Matija Brinjak est le seul agriculteur à produire des fruits dans le petit village de Veliki Banovac, près de Pakrac. Sans aucune expérience préalable, il s’est mis à la culture de fraises. Sa ferme, il l’a financé entièrement avec ses propres moyens. Les efforts investi ont littéralement portés leurs fruits lors de la première récolte. 2 tonnes de fruits sucrés, voilà le premier résultat de notre jeune agriculteur. Cette année, il compte étendre sa production en incluant la pastèque et la laitue, et il ne compte pas s’arrêter là.

« Si quelqu’un m’avais dit, il y a 10 ans, que je me mettrais à l’agriculture, je ne l’aurais jamais cru. Aujourd’hui, je produits mes propres fruits et légumes à ma ferme de plein air », explique Matija.

Le jeune homme représente la première génération d’agriculteurs de sa famille ou, comme il le dit lui-même, « celui qui a brisé la glace. » Malgré un emploi sûr au sein de la Inclusion Promotion Association de Pakrac, Matija est tombé amoureux de la production de plein air il y a deux ans et a décidé de se lancer dans la culture de fruits.

Son résultat de 2 tonnes de fraises a dépassé toutes ses attentes.

« J’ai commencé une petite ferme familiale à la fin 2017 et planté mes 4000 premiers fraisiers au printemps 2018. Contrairement à l’habitude de planter des fraises vers la mi-août, j’ai voulu expérimenter en le faisant au printemps. Début avril, je plantais donc des fraises Clery et Joly. Après 60 jours seulement, j’avais ma première récolte. Il s’agissait de 250 kg de fraises, ce qui dépassait largement mes attentes puisqu’il est bien connu que les fraisiers doivent être solidement enracinés avant de bien produire. « La première année, j’ai juste irrigué le sol sans ajouter de nutriments », se rappelle-t-il.  Ses premiers pas furent difficiles, puisqu’il lui manquait les connaissances et l’expérience. Aussi, il a passé beaucoup de son temps à rechercher les avis d’experts et à apprendre son métier en plus de la gestion de la ferme. Et son dur labeur fut récompensé, car l’année dernière, la ferme familiale de Matija a connu sa première véritable récolte de fraises.
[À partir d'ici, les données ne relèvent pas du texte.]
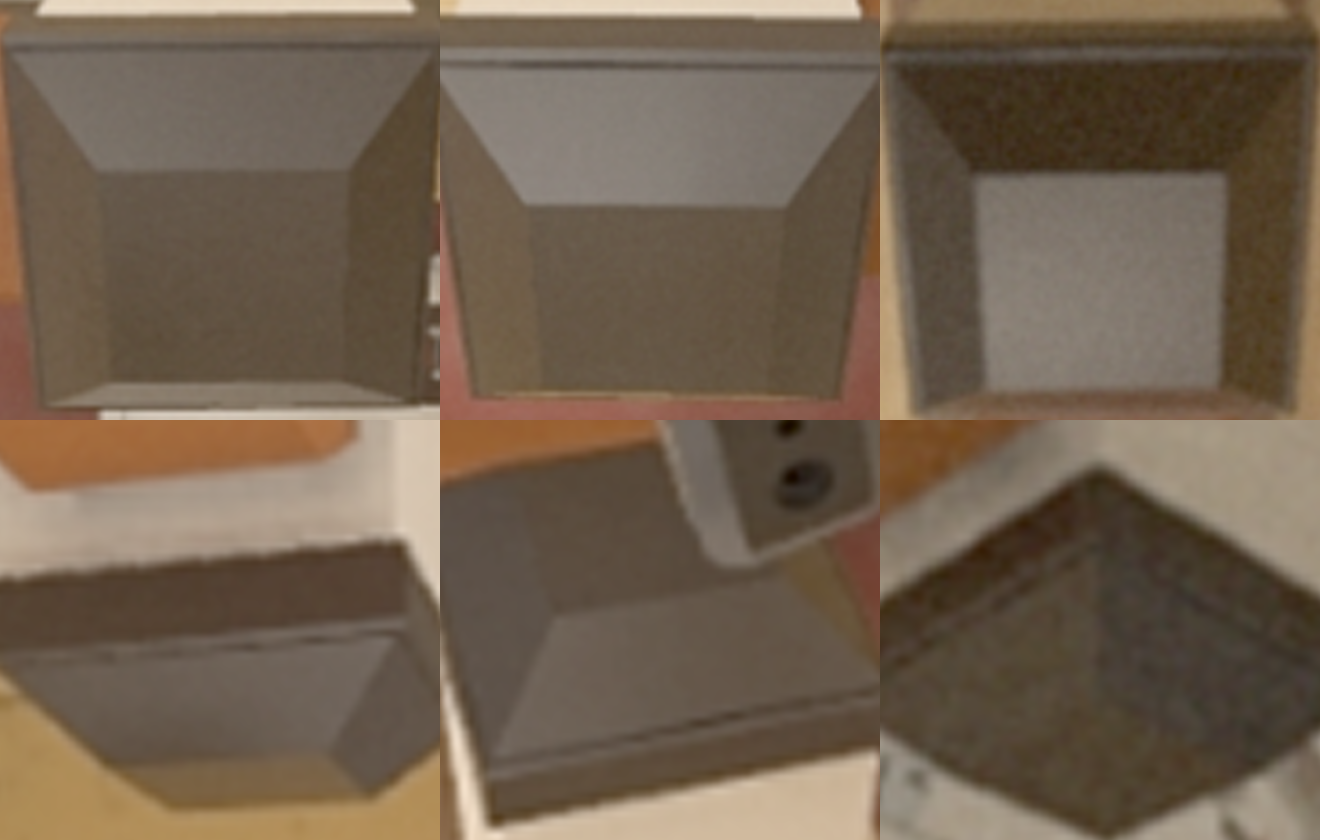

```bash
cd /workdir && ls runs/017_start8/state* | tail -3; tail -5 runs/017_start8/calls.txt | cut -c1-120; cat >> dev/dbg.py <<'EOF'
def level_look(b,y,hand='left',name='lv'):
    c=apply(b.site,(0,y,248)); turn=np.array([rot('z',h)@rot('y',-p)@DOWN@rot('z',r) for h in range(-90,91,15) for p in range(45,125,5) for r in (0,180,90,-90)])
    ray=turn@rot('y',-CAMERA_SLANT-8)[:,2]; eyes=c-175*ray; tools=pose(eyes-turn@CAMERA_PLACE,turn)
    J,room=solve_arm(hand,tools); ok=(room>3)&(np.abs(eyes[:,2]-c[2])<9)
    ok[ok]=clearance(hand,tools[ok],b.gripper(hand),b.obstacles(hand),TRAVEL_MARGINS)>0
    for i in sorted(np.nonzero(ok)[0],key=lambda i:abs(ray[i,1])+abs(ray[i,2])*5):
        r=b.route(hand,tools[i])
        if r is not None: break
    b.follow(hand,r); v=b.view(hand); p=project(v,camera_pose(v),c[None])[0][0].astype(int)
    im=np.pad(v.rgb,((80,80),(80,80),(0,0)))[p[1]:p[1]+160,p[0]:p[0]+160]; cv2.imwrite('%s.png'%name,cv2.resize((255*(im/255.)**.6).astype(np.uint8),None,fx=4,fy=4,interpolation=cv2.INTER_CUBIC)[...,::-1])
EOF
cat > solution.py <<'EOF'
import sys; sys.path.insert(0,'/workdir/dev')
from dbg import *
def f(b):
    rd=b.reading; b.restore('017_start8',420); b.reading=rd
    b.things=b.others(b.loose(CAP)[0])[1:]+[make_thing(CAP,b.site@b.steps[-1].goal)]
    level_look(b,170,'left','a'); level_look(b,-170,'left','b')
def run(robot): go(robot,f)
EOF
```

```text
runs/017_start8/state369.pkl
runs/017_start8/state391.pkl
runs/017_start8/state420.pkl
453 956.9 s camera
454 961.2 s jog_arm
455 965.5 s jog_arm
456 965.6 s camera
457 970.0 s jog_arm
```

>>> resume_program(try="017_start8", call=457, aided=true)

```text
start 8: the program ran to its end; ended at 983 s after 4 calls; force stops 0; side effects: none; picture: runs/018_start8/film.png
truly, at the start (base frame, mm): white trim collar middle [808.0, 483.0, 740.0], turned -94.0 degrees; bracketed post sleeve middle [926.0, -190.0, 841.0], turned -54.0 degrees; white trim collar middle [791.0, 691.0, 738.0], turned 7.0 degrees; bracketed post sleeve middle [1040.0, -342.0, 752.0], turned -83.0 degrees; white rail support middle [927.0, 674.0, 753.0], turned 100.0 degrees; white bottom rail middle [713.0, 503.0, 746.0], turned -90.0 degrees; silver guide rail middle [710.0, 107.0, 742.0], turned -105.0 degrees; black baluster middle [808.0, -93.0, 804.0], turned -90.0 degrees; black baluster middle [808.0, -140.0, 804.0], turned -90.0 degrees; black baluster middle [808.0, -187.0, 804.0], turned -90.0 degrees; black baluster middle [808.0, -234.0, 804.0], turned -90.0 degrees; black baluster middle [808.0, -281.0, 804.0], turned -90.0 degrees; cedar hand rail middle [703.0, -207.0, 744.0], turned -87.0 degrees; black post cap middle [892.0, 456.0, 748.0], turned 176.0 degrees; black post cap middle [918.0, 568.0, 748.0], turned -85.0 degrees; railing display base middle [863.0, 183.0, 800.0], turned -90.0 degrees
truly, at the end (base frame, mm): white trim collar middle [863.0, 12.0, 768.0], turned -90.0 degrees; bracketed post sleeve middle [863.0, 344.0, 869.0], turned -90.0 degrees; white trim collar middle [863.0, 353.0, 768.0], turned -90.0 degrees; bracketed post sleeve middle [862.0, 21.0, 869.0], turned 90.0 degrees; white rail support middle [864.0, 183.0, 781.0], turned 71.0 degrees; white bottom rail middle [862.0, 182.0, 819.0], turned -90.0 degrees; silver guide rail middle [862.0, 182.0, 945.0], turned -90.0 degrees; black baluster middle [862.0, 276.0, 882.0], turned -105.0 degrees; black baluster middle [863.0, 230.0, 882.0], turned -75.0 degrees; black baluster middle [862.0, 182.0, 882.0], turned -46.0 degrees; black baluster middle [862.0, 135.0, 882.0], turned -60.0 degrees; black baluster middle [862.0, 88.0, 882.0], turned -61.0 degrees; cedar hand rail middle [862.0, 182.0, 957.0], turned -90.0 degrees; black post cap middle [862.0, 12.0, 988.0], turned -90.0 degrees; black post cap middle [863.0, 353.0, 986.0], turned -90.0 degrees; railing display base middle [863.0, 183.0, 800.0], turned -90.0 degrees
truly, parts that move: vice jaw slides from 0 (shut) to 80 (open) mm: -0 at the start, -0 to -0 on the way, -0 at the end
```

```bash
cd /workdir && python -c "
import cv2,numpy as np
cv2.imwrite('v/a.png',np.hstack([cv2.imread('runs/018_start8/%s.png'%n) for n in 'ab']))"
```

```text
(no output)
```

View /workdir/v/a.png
« Compte tenu du nombre de plantes et des conditions météorologiques extrêmement défavorables aux fraises, je suis très satisfait de la récolte de l’année dernière. Nous avons récolté 1600 kg de fraises de première classe et encore 400 kg de fruits de seconde classe. Un excellent résultat pour une parcelle de 2000m carrés. Nous avons planté huit rangées de 85 mètres chacune, soit près de 700 mètres de longueur totale « , explique le jeune agriculteur. Le jeune fermier est désormais prêt à affronter d’autres défis, en plus de ses fraises.

 

Des pastèques en Slavonie de l’ouest

« Les fraises demeurent notre culture primaire, mais nous avons l’intention d’étendre notre gamme. Nous allons commencer pas la production de pastèques et de laitues. Notre intention est bien d’augmenter la production, mais dans un contexte qui nous permet de garder tout le travail en famille », nous confie Matija, dont l’épouse, les parents et le frère aident à la ferme. Il y a toujours trois paires de mains supplémentaires pour prêter main forte pendant la saison de récolte, mais la ferme ne compte pas encore engager des travailleurs pour l’instant.

Comme la ferme a été démarrée avec ses propres moyens et que l’investissement était considérable, cela prendra du temps avant de voir un retour.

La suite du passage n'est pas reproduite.